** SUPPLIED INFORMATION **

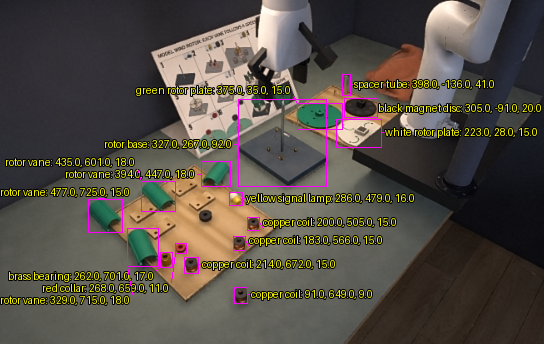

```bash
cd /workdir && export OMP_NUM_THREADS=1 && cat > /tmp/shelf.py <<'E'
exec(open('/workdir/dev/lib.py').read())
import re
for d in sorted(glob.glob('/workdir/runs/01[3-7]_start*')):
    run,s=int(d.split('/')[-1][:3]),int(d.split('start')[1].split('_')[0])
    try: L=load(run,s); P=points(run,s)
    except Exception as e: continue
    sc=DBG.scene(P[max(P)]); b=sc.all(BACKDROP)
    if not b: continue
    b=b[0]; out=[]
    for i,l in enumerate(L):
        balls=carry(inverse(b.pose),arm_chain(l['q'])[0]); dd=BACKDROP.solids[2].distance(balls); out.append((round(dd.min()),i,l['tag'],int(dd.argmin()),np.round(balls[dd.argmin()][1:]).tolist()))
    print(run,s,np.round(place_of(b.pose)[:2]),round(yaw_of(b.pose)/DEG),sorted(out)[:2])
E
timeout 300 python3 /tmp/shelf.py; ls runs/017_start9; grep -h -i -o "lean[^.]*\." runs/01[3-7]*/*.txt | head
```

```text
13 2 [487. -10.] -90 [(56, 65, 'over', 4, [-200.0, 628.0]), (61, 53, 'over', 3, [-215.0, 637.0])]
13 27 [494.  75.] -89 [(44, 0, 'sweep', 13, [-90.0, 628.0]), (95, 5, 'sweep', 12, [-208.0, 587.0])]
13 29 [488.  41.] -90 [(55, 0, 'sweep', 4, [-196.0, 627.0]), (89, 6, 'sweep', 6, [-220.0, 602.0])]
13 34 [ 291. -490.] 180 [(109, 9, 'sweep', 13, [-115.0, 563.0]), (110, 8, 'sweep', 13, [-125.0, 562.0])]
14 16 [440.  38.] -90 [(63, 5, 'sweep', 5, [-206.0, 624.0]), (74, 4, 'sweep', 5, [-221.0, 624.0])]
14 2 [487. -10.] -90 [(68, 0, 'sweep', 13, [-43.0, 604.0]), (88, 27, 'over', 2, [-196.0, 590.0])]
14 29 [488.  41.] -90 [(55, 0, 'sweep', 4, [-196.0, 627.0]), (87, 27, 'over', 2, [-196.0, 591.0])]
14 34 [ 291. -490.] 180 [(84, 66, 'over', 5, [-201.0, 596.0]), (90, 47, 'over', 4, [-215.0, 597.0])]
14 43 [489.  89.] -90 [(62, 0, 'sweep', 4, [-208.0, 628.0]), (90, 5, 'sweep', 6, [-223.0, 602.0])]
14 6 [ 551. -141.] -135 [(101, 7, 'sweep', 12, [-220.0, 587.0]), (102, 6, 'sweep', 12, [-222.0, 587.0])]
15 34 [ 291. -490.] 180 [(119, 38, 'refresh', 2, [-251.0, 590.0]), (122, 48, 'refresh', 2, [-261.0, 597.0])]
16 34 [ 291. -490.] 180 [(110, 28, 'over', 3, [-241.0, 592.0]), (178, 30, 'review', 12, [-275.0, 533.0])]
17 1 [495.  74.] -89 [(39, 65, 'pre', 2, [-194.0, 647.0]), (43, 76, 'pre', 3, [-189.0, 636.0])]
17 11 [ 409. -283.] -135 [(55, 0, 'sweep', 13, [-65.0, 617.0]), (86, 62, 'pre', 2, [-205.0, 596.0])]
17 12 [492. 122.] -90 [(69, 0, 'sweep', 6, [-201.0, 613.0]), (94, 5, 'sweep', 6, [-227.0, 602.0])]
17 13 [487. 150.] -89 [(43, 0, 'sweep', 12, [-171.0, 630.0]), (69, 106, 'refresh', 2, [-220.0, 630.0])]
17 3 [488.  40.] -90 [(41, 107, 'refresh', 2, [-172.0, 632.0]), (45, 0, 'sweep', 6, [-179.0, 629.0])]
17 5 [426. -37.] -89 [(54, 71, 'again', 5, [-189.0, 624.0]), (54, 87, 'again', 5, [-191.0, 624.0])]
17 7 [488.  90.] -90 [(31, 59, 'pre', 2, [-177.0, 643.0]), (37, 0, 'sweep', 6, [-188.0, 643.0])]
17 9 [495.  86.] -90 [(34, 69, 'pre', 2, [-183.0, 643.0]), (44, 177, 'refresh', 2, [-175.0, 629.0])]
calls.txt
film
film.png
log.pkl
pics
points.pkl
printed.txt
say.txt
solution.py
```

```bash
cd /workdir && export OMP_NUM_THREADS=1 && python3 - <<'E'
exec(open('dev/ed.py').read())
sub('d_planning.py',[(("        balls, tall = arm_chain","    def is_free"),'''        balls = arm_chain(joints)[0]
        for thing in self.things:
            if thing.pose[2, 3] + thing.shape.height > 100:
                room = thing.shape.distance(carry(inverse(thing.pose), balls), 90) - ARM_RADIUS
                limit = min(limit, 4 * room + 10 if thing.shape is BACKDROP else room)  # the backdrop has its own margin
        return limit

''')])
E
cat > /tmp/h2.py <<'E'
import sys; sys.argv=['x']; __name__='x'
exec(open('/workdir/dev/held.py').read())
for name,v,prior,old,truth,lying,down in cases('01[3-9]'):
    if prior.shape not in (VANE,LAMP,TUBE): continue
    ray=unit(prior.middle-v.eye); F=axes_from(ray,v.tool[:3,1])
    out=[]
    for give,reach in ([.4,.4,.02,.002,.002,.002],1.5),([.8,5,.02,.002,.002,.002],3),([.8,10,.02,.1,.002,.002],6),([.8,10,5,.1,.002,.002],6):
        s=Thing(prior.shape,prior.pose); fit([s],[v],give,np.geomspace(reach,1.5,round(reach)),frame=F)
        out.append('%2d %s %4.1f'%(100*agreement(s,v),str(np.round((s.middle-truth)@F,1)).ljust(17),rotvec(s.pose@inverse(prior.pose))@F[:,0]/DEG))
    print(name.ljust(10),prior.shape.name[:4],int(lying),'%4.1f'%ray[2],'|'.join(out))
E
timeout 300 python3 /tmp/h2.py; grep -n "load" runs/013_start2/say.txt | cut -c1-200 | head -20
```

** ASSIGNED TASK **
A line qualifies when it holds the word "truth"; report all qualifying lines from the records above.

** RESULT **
for name,v,prior,old,truth,lying,down in cases('01[3-9]'):
        out.append('%2d %s %4.1f'%(100*agreement(s,v),str(np.round((s.middle-truth)@F,1)).ljust(17),rotvec(s.pose@inverse(prior.pose))@F[:,0]/DEG))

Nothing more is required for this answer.